That's very natural when it comes to life in an urban setting. Love it or hate it, we wouldn't have been here now (I'm talking from a civilizational pov) without us humans moving into the cities.
I think the argument is that the urban setting itself is ancestrally unnatural. Only a tiny proportion of humans lived in areas full of strangers in close proximity until the last hundred or two hundred years, which is not long enough for any related changes to spread widely given generation length.
> I think the argument is that the urban setting itself is ancestrally unnatural.
That was my point, yes.
I would even argue that being surrounded by people is a natural state. Being isolated in a suburban home or an automobile is probably just as unnatural as being “surrounded by strangers”.
Our ancient ancestors probably did all of the following within eyesight and earshot of around 40 people:
- Eating
- Drinking
- Defecating
- Fornicating
- Bathing
- Exercising
Privacy and isolation are a very modern phenomenon. Even in the 19th century social norms around fornication and defecation and the privacy expected are much different than today.Edit: I’m also deeply fascinated by the ability of historical sociolinguistics to give us insight into cultural attitudes towards different topics. Consider the evolution of and the attitude towards the expletives “fuck” and “Jesus Christ!”
But those 40 people were likely more or less consistent and known to you and you also had direct or implied trust built up with them.
That's fundamentally different from an anonymous mass of people in a city.
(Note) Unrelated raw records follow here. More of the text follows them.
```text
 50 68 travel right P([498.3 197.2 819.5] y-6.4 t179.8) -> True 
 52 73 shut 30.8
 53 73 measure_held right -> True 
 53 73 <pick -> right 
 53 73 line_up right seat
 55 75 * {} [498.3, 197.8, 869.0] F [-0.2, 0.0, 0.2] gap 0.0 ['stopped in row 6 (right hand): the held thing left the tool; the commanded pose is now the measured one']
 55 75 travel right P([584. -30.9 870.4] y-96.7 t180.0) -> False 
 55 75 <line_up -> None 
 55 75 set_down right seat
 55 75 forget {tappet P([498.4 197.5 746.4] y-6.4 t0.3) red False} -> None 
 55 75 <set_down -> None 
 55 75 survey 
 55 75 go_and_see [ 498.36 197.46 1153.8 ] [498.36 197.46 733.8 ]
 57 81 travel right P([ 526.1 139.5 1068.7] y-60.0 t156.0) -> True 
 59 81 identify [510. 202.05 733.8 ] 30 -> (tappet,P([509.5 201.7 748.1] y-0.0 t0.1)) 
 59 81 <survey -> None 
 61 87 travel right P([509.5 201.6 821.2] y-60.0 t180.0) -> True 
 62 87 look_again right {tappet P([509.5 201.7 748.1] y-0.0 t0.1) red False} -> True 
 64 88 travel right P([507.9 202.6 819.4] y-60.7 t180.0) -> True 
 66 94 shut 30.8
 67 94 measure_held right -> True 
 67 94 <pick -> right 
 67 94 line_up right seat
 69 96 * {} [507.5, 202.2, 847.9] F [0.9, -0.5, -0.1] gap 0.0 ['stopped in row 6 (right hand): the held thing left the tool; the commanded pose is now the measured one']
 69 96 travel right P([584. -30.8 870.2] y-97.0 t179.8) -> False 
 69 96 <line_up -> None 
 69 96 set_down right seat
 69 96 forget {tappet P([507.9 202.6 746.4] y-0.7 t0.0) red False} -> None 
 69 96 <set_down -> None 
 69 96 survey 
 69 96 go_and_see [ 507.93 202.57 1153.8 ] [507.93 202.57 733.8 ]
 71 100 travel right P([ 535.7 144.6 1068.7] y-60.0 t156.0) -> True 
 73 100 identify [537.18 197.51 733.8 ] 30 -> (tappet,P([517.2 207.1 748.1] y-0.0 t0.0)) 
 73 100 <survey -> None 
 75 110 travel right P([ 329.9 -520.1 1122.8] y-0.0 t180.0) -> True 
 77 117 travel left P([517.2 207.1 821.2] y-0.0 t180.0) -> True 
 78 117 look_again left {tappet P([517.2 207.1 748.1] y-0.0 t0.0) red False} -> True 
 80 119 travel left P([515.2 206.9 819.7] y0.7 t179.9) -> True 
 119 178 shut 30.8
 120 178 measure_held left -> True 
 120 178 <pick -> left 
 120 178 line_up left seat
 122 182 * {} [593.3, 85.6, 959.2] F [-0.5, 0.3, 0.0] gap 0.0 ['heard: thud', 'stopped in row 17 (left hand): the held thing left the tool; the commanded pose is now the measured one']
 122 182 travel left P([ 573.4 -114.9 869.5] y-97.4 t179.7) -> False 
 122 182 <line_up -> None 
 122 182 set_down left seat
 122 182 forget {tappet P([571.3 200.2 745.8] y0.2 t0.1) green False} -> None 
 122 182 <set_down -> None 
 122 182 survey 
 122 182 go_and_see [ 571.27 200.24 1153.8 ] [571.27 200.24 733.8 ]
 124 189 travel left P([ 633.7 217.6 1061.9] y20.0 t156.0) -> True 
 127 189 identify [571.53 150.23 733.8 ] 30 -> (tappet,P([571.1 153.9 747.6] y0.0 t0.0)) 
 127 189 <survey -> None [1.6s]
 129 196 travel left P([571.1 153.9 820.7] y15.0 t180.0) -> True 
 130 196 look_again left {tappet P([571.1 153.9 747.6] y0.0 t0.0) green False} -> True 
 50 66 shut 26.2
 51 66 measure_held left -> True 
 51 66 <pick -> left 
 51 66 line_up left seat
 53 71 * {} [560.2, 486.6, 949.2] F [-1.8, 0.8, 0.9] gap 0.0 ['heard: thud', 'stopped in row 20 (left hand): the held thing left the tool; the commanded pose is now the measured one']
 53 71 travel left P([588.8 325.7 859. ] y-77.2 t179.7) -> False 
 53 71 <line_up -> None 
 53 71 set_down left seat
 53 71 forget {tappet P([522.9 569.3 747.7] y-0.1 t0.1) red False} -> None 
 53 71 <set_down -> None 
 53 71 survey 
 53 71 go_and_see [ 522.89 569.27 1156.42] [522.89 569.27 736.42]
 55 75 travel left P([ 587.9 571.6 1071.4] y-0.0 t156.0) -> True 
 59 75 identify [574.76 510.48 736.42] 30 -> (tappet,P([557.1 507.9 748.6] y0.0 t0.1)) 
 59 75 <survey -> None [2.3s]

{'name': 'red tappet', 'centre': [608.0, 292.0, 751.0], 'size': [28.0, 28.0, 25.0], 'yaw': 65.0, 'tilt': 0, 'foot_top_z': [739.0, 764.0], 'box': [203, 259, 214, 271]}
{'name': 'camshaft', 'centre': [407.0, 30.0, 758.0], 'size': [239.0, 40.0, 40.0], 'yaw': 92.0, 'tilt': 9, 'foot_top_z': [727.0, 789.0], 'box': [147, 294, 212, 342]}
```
I've seen and heard much more than 40 people (many of them different every day) before I even reach the office in the morning.
Two extremes, equally unnatural, was simply my point.
Either you have to trick your mind that the people who are going about the same rituals with you shoulder-to-shoulder are part of the same tribe as you: using the same bus, coffee shop, elevator.
Or you have to trick your mind that being completely alone and going hours, sometimes days, without opening your mouth to communicate with someone or exercise the part of your brain that reads facial cues or even smell the hormones of another human (good or bad) is also somehow okay.
Having done both (2 major metros, as well as suburban and WFH life), I’ve found the former to be easier for me, personally. I also find suburban and rural people to be generally more misanthropic than urban people, which of course has some selection bias. Exurban people seem to be the most misanthropic, by far (shout out Dallas-Fort Worth).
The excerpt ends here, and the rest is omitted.